Yeah… Like I said, probably easier to just listen for yourself. Give these a shot, then come back and reread the Reddit comments. It should (almost) start to make sense.
- Vaporwave Chill [Full Tracks]
- Aesthetic 80s Vaporwave/Chill Wave Outrun Music 2021!
- Late night Vaporwave
As a Visual Aesthetic
One of the key inspirations is The Memphis Group architects and designers based out of Milan, Italy, who reveled in the “tackiness” of the 1980s. They faded from relevance in the 90s but are often referenced in the vaporwave aesthetic. It’s kitschy and garish, hailing back to the early days of Nickelodeon, Peewee’s Playhouse, and Lisa Frank.
A lot of the Vaporwave visual aesthetic leans heavily on the “uncanny valley,” a phenomenon in which humans find human-like things more appealing up until they become “too human.” It typically refers specifically to robots, AI, and the like, but I would place the art of Salvador Dali on the same plane.

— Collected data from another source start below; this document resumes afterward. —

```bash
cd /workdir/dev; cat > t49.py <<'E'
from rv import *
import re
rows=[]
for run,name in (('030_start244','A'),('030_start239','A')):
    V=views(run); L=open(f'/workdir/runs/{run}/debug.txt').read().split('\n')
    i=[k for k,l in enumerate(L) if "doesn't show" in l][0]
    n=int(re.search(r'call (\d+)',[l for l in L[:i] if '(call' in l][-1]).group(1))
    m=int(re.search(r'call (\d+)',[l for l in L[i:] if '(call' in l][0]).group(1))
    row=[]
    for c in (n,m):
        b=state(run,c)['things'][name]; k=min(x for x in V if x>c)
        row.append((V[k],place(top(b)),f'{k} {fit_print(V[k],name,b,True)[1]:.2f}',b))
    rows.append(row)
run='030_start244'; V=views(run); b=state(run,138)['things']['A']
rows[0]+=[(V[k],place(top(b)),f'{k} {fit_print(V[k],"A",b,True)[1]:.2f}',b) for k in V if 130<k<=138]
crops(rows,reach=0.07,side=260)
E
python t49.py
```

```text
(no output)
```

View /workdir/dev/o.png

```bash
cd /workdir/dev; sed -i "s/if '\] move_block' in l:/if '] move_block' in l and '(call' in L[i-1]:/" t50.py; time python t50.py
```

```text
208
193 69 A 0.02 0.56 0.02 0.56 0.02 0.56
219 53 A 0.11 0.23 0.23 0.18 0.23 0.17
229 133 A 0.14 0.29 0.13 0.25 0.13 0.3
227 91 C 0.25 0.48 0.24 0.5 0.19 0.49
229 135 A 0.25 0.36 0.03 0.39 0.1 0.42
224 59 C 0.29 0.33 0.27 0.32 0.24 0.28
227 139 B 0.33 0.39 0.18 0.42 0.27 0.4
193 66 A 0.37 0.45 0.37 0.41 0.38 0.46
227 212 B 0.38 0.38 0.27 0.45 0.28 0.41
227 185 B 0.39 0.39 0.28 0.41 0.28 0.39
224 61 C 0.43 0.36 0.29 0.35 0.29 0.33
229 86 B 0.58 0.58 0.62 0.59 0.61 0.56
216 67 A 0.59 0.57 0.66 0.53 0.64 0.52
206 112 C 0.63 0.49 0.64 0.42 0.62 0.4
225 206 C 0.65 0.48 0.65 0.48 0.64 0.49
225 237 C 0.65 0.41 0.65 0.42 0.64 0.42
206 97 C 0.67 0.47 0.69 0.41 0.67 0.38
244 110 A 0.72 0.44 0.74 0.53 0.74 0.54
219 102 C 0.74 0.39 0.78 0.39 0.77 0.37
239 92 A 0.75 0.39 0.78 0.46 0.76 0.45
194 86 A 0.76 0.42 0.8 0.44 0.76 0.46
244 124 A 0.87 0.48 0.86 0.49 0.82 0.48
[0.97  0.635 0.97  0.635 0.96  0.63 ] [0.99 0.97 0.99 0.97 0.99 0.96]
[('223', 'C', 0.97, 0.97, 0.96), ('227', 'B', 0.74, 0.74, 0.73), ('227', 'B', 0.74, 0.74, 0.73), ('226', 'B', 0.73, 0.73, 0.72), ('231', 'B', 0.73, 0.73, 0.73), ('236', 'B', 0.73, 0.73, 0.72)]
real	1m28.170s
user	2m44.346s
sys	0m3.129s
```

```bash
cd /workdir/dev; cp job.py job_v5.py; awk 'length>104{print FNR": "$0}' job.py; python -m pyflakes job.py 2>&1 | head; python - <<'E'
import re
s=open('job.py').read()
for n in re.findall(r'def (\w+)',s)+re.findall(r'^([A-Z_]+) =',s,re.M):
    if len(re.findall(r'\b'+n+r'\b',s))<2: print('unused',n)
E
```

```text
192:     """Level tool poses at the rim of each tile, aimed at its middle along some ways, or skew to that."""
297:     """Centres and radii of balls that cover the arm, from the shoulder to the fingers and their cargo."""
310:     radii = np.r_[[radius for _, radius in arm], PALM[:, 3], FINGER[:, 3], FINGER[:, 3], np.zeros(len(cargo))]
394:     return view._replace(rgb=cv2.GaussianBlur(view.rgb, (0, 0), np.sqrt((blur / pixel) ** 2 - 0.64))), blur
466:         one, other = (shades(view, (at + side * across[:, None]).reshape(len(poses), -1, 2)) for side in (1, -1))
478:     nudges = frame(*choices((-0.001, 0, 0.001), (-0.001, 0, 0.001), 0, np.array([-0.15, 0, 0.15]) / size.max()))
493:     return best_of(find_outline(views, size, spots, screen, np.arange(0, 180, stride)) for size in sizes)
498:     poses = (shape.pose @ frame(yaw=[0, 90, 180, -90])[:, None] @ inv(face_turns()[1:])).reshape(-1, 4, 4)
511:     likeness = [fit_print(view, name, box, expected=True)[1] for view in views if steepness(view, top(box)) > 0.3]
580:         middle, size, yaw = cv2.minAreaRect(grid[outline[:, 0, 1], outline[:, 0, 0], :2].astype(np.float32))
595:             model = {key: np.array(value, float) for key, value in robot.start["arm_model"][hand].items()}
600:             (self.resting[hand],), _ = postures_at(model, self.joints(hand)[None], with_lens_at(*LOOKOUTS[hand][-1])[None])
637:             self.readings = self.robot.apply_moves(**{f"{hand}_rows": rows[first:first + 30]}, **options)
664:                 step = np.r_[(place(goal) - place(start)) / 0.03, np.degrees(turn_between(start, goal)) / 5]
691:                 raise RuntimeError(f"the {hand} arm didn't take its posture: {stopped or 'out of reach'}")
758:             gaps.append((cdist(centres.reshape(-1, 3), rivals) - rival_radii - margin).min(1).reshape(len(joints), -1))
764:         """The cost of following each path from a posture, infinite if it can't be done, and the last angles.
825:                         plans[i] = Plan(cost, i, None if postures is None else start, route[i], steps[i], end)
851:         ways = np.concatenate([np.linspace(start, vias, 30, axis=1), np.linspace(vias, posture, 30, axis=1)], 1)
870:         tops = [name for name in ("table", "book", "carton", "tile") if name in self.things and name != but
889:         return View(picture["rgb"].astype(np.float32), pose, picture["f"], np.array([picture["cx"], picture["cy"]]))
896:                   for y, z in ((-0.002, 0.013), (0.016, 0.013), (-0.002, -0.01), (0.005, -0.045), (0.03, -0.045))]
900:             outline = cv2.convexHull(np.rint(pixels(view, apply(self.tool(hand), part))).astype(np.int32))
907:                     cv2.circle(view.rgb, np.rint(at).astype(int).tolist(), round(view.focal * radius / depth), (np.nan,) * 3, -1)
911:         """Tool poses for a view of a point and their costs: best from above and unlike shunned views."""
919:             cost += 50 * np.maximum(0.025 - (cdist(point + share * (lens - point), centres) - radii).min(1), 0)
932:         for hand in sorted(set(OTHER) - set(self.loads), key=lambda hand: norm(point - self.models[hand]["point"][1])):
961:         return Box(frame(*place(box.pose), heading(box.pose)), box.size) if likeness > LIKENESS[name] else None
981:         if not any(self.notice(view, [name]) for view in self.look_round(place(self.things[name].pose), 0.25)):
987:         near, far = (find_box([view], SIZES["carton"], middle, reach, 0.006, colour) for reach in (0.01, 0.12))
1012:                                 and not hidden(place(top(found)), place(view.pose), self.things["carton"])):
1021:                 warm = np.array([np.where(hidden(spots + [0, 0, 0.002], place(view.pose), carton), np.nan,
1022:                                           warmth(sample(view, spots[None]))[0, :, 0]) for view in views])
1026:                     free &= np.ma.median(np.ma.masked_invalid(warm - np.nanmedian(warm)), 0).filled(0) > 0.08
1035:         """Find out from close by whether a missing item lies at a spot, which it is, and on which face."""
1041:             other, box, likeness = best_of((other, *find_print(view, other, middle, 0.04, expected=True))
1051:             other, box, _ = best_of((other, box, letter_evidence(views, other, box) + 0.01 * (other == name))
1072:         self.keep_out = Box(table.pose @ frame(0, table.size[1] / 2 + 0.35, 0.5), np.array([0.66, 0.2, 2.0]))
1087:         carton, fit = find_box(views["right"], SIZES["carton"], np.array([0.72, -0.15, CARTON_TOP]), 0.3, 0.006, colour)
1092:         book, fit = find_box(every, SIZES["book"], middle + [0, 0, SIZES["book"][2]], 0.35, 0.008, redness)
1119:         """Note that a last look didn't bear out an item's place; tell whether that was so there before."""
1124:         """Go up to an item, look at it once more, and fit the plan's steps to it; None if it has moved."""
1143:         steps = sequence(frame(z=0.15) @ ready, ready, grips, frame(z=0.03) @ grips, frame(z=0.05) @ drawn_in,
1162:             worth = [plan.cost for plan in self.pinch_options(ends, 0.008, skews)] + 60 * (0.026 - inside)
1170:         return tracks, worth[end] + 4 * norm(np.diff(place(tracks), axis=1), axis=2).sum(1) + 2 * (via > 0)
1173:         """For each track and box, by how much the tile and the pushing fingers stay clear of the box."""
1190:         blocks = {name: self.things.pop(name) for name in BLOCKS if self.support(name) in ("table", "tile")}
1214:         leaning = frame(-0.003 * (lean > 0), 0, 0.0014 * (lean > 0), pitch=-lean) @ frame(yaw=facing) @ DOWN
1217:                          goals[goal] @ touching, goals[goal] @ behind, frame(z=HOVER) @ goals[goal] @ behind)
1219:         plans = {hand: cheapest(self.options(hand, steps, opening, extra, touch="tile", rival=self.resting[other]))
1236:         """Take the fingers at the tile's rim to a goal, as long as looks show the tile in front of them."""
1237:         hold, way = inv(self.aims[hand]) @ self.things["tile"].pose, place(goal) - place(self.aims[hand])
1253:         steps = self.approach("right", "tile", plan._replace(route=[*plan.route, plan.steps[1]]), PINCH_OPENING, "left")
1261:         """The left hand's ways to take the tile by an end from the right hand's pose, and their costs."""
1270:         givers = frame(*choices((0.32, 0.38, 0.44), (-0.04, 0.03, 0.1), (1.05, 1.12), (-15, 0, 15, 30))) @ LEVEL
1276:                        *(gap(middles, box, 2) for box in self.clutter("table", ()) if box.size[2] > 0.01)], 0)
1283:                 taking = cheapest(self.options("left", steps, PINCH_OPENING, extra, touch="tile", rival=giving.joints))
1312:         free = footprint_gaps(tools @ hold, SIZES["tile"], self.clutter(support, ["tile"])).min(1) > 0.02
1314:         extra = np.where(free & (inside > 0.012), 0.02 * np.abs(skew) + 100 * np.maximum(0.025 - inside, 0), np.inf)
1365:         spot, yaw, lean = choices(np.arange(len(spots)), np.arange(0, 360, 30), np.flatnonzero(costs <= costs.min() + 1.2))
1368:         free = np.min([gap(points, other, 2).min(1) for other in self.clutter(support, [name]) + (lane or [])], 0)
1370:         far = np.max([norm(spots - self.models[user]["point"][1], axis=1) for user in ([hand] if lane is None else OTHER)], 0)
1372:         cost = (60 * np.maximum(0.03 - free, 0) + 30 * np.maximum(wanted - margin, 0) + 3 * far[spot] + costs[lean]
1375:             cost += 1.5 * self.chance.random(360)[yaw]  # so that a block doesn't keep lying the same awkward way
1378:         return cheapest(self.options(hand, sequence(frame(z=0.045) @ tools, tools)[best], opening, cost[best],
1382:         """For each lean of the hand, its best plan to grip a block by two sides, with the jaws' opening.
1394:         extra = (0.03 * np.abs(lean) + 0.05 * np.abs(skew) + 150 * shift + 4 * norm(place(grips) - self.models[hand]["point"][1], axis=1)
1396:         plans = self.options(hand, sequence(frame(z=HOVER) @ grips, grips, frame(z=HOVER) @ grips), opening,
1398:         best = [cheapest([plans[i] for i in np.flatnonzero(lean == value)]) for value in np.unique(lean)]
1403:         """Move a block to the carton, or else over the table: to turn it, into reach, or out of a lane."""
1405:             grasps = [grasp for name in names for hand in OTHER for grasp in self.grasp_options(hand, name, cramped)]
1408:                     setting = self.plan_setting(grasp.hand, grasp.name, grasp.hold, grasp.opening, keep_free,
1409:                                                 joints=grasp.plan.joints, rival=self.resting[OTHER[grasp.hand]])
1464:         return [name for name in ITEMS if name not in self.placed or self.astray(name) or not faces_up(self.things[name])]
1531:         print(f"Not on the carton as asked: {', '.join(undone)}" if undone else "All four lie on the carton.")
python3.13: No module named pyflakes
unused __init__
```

An article from Scientific American features insight from University of San Diego cognitive scientist Ayse Saygin, who notes: “If you look humanlike but your motion is jerky or you can’t make proper eye contact, those are the things that make them uncanny… I think the key is that when you make appearances humanlike, you raise expectations for the brain. When those expectations are not met, then you have the problem in the brain.”
Basically, imagine that Alexa dropped the tinny, robot voice in favor of a true, human voice actress, but all interactions had zero inflection or emotion. That’s the uncanny valley.
Vaporwave art takes everyday objects, like cans of Arizona iced tea, marble busts, sunsets, or MS Paint screenshots, then superimposes them over checkerboard boxes, oversaturated colors, and melting cityscapes. Everything is stretched a little too wide or floating just a little too far to the left. It’s disconcerting, but not enough to be explicitly weird.
Japanese characters make up another keystone of the Vaporwave aesthetic, a direct reference to the 80s idea of Japan as the heartbeat of innovation and technology.
At its heart, Vaporwave is the crossroad of gaudy-glam meets yuppie criticism of the overly-indulgent upper-middle-class idea of luxury— think palm trees, pyramids, and alabaster statues.
It’s pastel nihilism that revels in a world made up of technology both forgotten and familiar.
It looks like a Windows screensaver you saw in a nightmare once.
It’s a bad graphic design that’s kind of good but in a like… ironic way, ya know?
A Decade of Vaporwave
The strange and confusing landscape of Vaporwave turned 10 in 2021, and it seems to continue pushing forward, permeating in the new age of Soundcloud sad boi rappers, anime-loving gamers who fill their spaces with matte-pink tech accessories, and night owls who depend on live-streamed lo-fi to get through lonely nights.
While it’s almost impossible to describe— like the taste of bubblegum or the way it felt the first time you watched Ghostbusters— there’s an undeniable appeal to the off-balance, off-kilter type of comfort it holds for those of us who spent our halcyon days playing on the N64 and delighting in the pinging sound of an AOL Instant Messenger notification, but now look back at the deceptive innocence of progress with a yearning for the world to slow down and with the quiet resignation of knowing that it never will.